Fiodor Loukianov, rédacteur en chef de la revue La Russie dans la politique mondiale, estime que l'administration Obama se trompe en croyant que la Russie peut convaincre l'Iran de quoi que ce soit, malgré la relation privilégiée entre les deux pays. Moscou fournit peut-être des armes à Téhéran et l'a aidé à mettre au point son premier réacteur nucléaire à Bushehr, mais «personne n'a vraiment d'influence sur l'Iran, sauf les États-Unis», dit-il.

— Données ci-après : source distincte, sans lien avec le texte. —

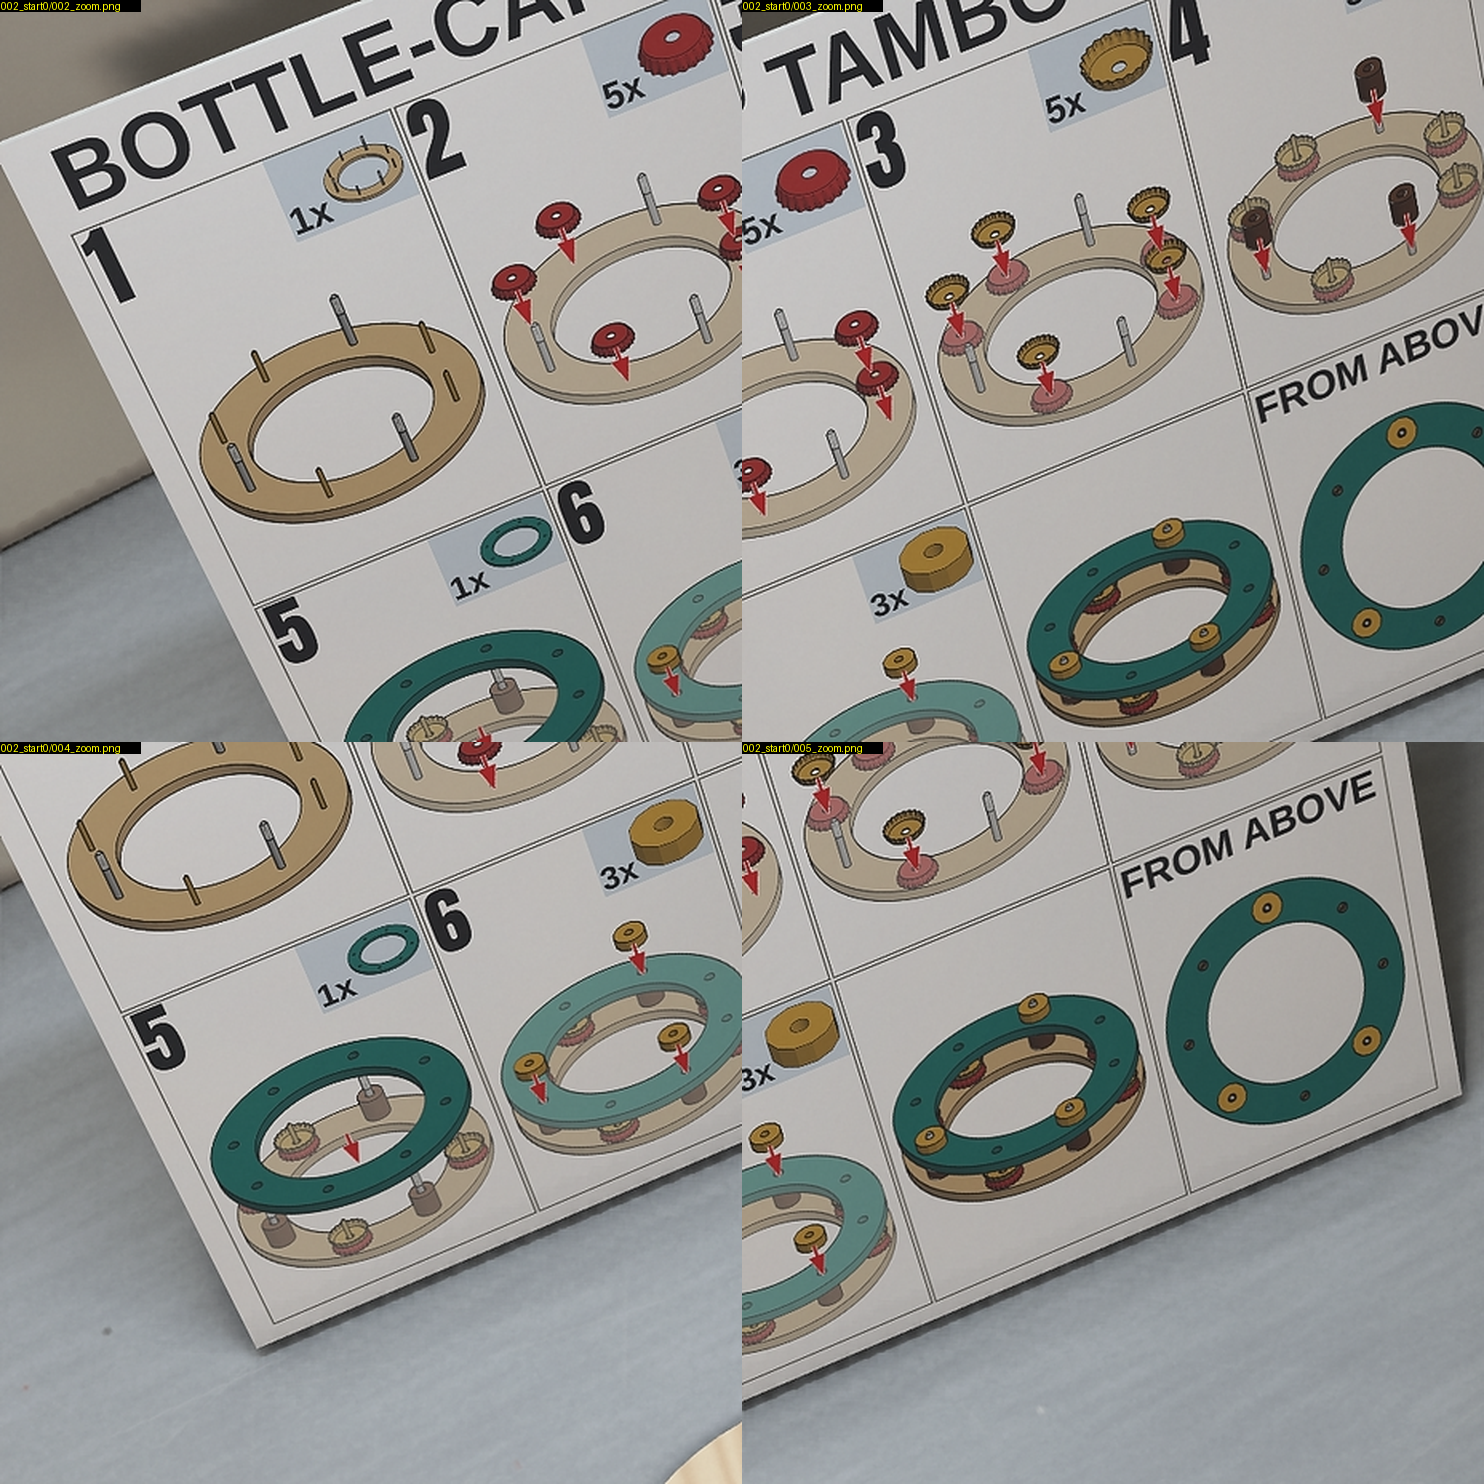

La Russie n'a pas non plus intérêt à ouvrir la porte à un trop grand rapprochement entre les États-Unis et le régime des mollahs. «L'Iran deviendrait alors une route alternative [à la Russie] pour le transport du gaz [d'Asie centrale] vers l'Europe», fait-il remarquer.
Accord sur l'Afghanistan
Moscou ne souhaite pas pour autant que l'Iran se dote de l'arme nucléaire, souligne Viktor Kremeniouk, directeur adjoint de l'Institut des États-Unis et du Canada de l'Académie russe des sciences. Contrairement à M. Loukianov, il juge toutefois que la Russie a un «grand pouvoir d'influence sur l'Iran», notamment en raison de son rôle dans le développement du programme nucléaire civil du pays.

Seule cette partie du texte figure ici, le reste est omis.